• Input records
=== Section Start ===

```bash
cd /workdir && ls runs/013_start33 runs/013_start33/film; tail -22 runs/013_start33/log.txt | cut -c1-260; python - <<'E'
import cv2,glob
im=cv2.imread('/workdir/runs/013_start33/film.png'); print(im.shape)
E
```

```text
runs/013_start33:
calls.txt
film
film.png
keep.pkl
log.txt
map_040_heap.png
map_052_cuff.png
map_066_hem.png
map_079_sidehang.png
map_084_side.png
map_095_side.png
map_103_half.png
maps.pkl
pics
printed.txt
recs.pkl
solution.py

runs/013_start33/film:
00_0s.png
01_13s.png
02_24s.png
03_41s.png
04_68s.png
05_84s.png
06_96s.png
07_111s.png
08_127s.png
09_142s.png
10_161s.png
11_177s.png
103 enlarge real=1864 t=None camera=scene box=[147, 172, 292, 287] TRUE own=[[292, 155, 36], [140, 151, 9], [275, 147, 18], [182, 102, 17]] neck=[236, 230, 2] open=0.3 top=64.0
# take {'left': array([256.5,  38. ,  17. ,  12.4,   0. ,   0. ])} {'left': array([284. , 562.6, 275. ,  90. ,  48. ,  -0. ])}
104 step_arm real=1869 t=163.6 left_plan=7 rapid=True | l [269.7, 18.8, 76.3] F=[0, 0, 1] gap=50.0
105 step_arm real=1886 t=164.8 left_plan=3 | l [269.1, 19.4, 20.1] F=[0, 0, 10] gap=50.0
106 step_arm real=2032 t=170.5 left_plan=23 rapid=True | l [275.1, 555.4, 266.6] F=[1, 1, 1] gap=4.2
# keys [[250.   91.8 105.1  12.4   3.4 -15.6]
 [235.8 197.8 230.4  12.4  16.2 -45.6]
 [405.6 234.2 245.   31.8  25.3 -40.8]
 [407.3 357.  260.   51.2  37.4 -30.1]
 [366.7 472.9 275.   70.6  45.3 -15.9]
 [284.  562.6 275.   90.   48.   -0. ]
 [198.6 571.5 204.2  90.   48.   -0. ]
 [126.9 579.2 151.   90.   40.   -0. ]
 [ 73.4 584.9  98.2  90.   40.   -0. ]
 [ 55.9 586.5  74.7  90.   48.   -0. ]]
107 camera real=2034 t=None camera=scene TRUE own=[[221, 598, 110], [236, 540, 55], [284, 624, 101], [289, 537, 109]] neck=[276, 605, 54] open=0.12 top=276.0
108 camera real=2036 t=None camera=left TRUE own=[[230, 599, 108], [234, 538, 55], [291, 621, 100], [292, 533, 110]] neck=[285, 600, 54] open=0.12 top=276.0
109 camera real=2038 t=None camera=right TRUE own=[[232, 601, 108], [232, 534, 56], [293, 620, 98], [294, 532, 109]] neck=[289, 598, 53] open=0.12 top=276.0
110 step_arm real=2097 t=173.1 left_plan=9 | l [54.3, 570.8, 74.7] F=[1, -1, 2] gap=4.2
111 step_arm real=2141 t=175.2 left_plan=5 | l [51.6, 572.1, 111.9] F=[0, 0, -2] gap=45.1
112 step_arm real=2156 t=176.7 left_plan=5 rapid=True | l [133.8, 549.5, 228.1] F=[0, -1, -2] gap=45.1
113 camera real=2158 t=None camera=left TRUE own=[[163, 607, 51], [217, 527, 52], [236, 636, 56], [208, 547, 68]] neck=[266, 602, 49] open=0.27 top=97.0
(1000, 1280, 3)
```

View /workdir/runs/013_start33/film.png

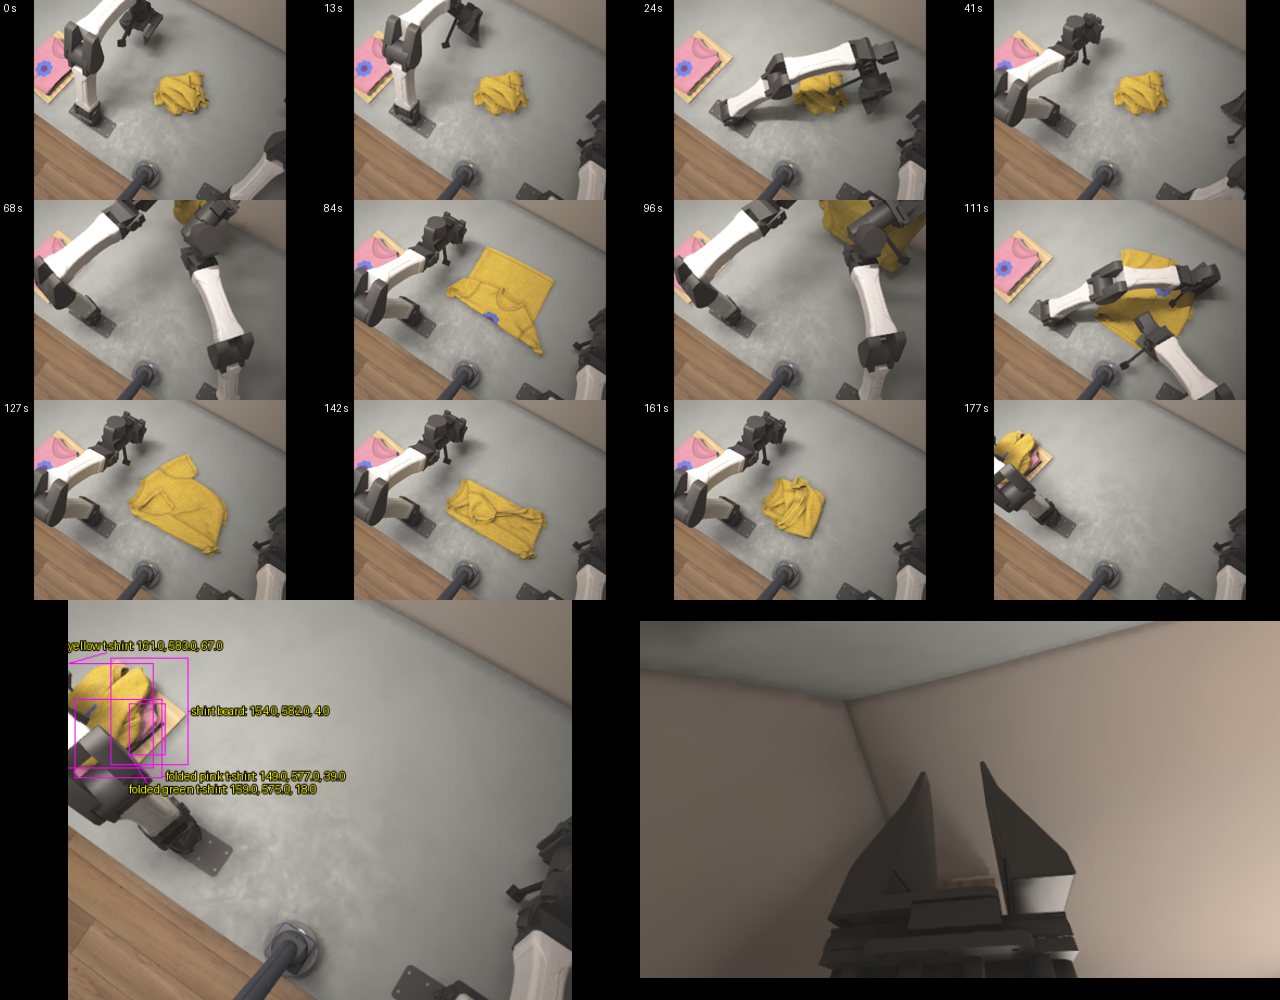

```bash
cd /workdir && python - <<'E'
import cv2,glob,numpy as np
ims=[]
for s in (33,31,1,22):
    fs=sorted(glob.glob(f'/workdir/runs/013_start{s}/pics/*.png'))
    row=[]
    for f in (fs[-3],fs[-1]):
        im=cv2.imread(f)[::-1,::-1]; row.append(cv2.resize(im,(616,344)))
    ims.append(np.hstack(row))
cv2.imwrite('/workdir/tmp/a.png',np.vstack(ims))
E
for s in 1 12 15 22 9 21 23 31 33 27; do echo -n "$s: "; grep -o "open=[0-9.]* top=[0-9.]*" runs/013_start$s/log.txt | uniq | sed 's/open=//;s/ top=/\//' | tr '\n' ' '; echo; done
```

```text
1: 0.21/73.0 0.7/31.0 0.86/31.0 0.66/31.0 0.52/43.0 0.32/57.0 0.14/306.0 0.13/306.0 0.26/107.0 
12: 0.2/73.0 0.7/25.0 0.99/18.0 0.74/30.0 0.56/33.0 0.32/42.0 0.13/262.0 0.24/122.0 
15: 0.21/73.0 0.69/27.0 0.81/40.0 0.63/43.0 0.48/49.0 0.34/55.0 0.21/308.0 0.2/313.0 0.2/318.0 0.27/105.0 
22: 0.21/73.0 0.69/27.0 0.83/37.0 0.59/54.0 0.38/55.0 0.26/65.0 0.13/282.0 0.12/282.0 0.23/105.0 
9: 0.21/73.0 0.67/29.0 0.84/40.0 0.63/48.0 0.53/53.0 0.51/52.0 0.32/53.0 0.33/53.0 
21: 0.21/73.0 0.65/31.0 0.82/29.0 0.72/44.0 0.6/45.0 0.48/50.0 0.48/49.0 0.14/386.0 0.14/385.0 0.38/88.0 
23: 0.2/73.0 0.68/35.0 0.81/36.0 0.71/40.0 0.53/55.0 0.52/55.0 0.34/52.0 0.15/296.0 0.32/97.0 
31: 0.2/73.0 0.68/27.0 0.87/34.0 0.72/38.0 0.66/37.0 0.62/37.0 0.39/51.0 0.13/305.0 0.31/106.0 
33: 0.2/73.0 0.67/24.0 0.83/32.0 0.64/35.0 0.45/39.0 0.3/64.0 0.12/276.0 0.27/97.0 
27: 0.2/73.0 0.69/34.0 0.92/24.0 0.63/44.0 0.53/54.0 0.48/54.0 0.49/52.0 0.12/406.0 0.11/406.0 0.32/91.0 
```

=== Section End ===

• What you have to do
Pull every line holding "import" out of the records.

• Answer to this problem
import cv2,glob
import cv2,glob,numpy as np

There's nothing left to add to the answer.